Le deuxième est le lien entre la personne et le départ de feu. Les horaires sont parfois décisifs. Une caméra peut montrer un passage sans montrer le geste. Un témoin peut identifier une silhouette sans identifier une personne. Une localisation téléphonique peut placer un téléphone dans un secteur sans prouver que son porteur a allumé le feu.

Le troisième est le danger pour les personnes. L’article 322-6 suppose un moyen de nature à créer un danger. Dans un feu de forêt, ce danger sera souvent retenu, mais il faut regarder concrètement le lieu, la propagation, la proximité des personnes, les conditions météo, l’intervention des secours et l’étendue réelle du sinistre.

Le quatrième est l’aggravation. La bande organisée, les conséquences corporelles, l’atteinte à des bois ou forêts d’autrui et les circonstances de commission doivent être prouvées. Une qualification trop large peut être contestée.

Victime d’un incendie criminel : plainte, assurance et indemnisation

La victime doit déposer plainte rapidement. Elle peut le faire auprès de la gendarmerie, du commissariat ou par courrier au procureur de la République. Elle doit conserver les photos, vidéos, factures, attestations, échanges avec l’assurance, rapport d’expertise, devis, preuves de perte d’exploitation et justificatifs de relogement si nécessaire.

L’assurance doit être prévenue dans les délais du contrat. L’assureur peut diligenter une expertise. Il peut aussi attendre les conclusions de l’enquête pénale si l’origine volontaire est discutée.

La victime peut se constituer partie civile si une personne est poursuivie. Elle peut demander réparation des pertes matérielles, frais d’urgence, pertes de revenus, préjudice moral, trouble de jouissance ou frais de remise en état. Lorsque l’auteur est inconnu ou insolvable, d’autres voies peuvent être étudiées selon la nature du dommage et la situation de la victime.

Le point pratique est simple : ne pas attendre la fin de l’enquête pour constituer le dossier de preuve.

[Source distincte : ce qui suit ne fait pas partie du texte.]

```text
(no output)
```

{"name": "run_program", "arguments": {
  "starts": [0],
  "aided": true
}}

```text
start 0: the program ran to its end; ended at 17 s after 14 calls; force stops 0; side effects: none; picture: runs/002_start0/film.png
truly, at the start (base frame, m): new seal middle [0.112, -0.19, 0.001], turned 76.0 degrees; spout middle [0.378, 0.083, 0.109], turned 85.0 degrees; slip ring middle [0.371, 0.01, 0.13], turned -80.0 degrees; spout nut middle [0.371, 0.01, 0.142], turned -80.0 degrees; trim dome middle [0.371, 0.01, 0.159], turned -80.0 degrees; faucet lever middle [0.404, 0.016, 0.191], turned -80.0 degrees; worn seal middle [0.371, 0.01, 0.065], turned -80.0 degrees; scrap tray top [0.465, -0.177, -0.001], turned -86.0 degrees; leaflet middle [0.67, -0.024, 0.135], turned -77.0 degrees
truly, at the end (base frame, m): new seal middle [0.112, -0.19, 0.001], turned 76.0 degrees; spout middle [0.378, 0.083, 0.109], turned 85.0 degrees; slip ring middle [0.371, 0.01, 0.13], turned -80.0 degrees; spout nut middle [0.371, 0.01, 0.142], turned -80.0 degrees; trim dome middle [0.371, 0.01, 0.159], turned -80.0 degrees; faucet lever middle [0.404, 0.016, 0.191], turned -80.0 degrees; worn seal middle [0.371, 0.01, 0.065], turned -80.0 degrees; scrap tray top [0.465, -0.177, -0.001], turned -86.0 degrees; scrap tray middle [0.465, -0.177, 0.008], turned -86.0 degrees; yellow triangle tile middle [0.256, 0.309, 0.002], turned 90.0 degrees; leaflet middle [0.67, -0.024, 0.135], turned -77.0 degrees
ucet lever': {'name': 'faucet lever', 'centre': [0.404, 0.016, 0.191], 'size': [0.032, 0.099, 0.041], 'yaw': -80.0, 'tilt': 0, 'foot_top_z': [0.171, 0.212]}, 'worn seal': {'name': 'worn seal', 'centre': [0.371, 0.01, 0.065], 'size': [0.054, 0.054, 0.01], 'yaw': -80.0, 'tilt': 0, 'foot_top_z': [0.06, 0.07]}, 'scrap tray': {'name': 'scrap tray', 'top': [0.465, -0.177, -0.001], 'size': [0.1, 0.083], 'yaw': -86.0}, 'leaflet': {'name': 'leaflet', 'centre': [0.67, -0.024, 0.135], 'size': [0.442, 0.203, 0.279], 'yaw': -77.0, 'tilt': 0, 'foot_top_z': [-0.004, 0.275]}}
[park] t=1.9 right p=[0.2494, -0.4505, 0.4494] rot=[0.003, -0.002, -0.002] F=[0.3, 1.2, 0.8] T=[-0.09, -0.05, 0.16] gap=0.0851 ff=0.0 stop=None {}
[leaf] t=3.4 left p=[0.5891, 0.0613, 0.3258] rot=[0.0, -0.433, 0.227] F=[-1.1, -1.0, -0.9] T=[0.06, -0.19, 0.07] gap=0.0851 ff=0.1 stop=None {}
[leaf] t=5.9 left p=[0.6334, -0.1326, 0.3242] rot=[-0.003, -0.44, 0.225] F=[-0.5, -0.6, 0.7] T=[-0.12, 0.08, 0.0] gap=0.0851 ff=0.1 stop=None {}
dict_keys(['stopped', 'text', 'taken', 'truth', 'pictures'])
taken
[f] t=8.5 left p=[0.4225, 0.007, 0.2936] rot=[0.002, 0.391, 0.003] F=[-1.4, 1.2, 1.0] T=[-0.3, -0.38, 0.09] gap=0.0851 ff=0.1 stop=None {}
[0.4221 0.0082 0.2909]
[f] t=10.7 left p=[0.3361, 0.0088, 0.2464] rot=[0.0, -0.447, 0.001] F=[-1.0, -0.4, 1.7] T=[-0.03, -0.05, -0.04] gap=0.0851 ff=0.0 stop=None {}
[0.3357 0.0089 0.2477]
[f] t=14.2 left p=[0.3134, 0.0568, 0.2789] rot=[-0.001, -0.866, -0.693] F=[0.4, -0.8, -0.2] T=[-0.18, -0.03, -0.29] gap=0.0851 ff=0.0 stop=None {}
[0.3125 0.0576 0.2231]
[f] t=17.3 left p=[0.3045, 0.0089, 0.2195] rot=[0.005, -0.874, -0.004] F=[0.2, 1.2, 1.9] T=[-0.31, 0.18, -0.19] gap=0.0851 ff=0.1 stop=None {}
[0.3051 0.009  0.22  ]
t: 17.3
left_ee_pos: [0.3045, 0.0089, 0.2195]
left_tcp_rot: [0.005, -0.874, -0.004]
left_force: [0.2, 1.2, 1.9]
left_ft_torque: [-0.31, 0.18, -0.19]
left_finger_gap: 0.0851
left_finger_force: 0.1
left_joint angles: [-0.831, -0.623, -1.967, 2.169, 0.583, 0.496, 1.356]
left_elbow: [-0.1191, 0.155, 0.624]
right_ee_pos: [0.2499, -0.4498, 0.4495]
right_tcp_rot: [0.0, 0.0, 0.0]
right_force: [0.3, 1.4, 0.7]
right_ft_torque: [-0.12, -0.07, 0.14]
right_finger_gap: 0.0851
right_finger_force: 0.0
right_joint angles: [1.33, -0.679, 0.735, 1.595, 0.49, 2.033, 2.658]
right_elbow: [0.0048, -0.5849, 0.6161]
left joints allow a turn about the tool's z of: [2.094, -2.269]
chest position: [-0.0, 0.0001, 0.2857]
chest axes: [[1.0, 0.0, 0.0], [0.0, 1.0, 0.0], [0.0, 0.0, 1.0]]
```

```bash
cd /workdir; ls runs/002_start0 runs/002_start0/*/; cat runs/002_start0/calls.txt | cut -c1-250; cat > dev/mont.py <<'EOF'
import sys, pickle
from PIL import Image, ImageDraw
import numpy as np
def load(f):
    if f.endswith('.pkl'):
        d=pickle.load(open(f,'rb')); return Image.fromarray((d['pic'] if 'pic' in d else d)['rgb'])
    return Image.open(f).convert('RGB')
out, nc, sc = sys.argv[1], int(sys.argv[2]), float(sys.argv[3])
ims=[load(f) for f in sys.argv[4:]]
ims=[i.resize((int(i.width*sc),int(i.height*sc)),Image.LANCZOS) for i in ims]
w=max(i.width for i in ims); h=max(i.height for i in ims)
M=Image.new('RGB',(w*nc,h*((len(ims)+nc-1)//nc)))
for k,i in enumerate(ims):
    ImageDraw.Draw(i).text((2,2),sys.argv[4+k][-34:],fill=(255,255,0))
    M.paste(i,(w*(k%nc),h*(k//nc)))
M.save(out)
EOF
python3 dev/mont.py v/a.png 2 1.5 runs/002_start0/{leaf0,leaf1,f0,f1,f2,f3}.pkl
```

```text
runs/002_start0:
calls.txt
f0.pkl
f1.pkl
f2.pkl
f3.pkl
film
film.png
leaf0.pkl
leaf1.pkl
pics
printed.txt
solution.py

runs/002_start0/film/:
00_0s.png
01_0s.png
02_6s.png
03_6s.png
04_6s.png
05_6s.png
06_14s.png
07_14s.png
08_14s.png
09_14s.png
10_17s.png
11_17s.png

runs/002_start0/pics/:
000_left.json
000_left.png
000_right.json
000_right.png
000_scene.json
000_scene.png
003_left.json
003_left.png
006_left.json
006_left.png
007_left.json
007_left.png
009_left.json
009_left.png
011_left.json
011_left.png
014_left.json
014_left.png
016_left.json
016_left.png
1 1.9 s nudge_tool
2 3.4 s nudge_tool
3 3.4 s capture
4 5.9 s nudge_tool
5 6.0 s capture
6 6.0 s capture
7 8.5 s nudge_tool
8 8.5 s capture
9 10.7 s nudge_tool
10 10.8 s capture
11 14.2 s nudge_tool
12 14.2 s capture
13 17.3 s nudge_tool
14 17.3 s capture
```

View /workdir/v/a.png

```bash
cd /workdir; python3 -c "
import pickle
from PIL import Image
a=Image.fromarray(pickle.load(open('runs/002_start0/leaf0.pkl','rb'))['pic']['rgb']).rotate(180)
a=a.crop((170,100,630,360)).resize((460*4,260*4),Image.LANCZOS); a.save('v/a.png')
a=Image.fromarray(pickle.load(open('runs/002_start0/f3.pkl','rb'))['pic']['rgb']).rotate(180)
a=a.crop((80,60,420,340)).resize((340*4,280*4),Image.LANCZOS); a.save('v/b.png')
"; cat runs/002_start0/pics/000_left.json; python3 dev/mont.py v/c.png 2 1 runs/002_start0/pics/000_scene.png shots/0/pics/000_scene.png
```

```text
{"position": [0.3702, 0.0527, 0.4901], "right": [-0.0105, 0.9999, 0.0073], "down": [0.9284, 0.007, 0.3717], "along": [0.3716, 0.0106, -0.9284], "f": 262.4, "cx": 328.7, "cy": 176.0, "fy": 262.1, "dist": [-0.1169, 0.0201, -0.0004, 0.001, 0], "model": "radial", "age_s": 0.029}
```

Les premières semaines comptent.

Paris et Île-de-France : l’enjeu des feux de forêt périurbains

En Île-de-France, un incendie volontaire peut toucher des espaces naturels proches de zones habitées : Seine-et-Marne, Essonne, Yvelines, Val-d’Oise ou abords de massifs fréquentés. La proximité des routes, bases de loisirs, campings, parkings, chemins de randonnée et habitations renforce l’enjeu pénal.

Dans le ressort de Paris et d’Île-de-France, le lieu des faits détermine le parquet compétent : Fontainebleau, Meaux, Évry, Versailles, Pontoise, Nanterre, Bobigny, Créteil ou Paris selon le secteur. Une interpellation peut conduire très vite à une garde à vue, puis à un déferrement.

Pour une personne mise en cause, les premières décisions sont concrètes : parler ou garder le silence, donner les codes du téléphone ou non selon le cadre légal applicable, accepter une confrontation, préparer les justificatifs, demander un renvoi, contester une expertise, solliciter une contre-expertise.

Pour une victime, les premières décisions sont tout aussi pratiques : plainte, assurance, expertise, chiffrage, preuves des pertes, suivi de l’enquête, constitution de partie civile.